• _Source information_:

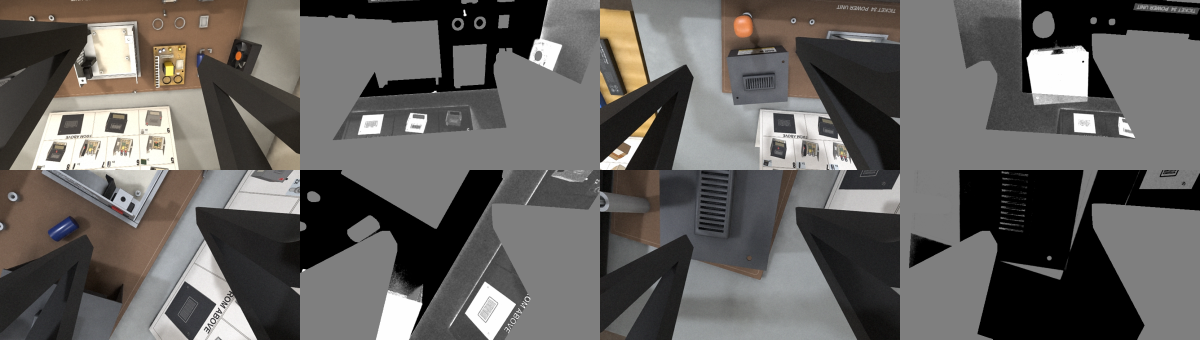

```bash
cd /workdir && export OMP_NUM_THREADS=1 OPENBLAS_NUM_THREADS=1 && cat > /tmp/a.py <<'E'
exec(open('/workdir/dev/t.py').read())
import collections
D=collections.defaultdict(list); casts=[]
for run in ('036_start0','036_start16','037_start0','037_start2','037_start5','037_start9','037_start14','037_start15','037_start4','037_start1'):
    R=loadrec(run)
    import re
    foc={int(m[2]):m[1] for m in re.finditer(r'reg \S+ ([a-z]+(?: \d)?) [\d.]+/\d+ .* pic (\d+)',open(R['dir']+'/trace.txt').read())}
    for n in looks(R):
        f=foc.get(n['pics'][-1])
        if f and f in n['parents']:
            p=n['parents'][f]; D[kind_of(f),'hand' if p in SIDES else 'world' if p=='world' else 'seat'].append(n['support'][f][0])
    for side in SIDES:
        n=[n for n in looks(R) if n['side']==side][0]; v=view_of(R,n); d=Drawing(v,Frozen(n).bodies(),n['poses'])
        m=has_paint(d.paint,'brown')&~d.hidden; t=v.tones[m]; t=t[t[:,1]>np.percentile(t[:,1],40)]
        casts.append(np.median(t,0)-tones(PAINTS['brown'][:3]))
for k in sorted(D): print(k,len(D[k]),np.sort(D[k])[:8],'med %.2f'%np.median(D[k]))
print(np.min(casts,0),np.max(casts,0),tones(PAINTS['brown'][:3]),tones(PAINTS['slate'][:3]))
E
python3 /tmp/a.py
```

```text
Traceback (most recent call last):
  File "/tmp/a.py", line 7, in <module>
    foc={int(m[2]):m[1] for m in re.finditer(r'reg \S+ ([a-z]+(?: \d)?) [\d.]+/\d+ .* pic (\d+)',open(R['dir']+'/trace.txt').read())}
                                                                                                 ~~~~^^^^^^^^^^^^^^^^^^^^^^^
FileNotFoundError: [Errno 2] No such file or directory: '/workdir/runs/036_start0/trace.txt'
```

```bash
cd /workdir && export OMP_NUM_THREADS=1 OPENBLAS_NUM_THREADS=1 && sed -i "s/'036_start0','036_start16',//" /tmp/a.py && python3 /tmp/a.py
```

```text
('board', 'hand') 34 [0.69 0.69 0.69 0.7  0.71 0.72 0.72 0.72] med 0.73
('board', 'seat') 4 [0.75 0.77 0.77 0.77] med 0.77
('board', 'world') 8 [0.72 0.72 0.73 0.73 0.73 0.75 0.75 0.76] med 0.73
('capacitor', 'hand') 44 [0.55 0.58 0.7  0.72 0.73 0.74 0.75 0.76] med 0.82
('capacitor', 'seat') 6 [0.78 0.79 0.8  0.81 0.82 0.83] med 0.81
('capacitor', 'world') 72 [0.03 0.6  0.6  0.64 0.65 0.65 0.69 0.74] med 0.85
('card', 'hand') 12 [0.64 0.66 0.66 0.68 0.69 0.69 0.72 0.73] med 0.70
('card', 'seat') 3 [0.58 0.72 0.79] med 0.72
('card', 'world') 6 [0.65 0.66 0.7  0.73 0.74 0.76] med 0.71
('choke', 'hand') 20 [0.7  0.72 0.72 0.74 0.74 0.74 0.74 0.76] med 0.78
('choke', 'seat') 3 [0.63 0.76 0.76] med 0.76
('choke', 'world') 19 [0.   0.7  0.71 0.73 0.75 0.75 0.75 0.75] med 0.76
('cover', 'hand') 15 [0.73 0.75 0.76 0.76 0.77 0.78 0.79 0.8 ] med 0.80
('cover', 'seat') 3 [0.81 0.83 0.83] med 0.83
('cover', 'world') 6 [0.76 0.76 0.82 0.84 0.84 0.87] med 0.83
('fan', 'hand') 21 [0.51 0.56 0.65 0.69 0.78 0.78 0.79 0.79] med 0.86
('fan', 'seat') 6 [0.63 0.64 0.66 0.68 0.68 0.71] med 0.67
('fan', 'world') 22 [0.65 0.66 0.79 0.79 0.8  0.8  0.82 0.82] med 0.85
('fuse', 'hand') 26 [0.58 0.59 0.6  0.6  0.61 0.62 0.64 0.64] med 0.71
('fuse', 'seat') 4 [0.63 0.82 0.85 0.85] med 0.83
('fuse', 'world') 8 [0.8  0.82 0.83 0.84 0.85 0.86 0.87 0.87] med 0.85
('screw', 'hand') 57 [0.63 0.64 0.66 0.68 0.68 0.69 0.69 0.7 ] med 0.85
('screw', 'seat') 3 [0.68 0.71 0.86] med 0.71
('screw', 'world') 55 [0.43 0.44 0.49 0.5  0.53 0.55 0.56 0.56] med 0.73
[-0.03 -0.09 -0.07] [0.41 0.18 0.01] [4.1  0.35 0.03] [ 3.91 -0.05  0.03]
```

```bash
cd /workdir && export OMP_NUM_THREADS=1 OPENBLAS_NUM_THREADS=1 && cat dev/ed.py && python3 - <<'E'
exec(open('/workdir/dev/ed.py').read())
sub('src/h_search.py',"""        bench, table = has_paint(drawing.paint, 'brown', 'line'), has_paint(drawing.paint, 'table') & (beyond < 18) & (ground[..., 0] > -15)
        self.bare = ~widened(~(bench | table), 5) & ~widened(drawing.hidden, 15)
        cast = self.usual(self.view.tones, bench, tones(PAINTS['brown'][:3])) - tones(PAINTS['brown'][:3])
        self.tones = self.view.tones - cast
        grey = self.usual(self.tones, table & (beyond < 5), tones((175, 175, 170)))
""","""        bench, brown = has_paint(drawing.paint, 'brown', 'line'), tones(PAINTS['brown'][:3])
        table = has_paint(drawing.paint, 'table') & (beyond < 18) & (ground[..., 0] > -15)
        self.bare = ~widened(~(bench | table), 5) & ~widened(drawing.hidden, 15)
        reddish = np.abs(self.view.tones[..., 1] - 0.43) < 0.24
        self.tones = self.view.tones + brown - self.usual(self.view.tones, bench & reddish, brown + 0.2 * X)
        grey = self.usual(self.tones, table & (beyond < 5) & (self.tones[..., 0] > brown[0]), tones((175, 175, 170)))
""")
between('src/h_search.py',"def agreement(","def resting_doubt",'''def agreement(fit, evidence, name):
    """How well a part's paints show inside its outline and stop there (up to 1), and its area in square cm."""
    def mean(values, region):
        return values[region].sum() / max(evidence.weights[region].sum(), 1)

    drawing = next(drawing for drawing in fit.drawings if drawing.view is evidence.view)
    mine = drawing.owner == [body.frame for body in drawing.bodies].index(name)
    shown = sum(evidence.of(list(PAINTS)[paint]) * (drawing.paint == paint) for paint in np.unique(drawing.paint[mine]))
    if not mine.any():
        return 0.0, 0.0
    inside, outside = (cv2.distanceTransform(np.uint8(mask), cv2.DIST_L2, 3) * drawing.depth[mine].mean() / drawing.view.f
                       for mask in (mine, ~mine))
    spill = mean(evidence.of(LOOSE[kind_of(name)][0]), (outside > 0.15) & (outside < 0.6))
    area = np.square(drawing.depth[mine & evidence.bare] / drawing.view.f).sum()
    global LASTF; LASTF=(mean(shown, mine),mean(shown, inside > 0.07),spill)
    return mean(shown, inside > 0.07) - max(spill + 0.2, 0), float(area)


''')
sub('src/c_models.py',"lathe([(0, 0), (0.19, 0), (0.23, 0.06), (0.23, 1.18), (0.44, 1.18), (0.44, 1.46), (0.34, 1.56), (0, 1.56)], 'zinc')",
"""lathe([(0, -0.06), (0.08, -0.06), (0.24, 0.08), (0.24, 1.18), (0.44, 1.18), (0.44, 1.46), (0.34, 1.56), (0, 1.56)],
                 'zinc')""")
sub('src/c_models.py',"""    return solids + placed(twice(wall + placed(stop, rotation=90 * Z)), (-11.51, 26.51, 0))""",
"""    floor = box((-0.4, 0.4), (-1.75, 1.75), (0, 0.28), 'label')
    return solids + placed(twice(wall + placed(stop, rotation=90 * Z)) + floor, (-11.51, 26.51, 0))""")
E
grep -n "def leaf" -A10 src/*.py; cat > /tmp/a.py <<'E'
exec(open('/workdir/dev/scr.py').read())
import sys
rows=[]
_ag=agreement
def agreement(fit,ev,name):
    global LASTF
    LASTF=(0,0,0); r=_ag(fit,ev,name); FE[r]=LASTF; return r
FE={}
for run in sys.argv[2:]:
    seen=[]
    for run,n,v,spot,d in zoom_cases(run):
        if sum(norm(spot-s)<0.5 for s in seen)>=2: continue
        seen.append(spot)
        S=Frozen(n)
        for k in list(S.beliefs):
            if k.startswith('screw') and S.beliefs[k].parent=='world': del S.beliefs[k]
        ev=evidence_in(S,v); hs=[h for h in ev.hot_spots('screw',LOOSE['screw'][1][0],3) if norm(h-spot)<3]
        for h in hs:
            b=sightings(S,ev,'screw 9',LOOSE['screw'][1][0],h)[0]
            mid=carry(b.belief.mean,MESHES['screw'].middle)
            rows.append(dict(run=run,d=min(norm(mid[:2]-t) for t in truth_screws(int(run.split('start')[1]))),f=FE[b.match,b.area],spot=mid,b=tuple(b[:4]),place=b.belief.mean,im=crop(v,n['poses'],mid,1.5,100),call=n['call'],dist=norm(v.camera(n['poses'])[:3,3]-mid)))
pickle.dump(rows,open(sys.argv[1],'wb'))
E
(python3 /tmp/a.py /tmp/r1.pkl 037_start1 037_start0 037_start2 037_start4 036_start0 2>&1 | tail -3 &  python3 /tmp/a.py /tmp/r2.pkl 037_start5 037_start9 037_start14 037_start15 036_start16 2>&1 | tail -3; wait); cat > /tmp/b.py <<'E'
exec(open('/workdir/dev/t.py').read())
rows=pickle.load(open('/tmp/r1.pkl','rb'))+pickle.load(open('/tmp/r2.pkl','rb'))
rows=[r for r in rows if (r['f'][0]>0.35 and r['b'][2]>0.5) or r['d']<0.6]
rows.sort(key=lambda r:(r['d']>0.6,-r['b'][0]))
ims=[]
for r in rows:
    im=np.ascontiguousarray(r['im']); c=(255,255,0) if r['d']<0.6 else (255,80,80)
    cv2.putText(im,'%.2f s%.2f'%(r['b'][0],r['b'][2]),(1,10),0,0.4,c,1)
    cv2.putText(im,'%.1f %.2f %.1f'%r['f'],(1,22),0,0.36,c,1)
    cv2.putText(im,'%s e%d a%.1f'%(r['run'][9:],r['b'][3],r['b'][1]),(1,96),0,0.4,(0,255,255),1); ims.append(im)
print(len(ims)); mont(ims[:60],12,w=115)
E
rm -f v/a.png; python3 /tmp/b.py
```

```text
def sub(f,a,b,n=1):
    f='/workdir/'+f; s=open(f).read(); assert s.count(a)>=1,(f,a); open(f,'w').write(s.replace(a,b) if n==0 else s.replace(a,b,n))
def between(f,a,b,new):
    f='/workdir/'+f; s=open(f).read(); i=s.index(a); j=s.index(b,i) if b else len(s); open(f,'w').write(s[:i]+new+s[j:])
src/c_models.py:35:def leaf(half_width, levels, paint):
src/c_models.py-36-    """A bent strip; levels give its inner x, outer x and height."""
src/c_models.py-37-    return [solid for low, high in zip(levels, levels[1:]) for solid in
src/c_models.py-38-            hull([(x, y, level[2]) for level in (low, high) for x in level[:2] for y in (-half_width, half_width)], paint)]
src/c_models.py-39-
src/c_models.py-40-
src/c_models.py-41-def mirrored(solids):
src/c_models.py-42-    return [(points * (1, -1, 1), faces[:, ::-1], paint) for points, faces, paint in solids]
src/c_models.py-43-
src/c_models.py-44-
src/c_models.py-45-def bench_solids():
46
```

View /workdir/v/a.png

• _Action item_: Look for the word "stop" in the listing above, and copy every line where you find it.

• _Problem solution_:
    """How well a part's paints show inside its outline and stop there (up to 1), and its area in square cm."""
sub('src/c_models.py',"""    return solids + placed(twice(wall + placed(stop, rotation=90 * Z)), (-11.51, 26.51, 0))""",
    return solids + placed(twice(wall + placed(stop, rotation=90 * Z)) + floor, (-11.51, 26.51, 0))""")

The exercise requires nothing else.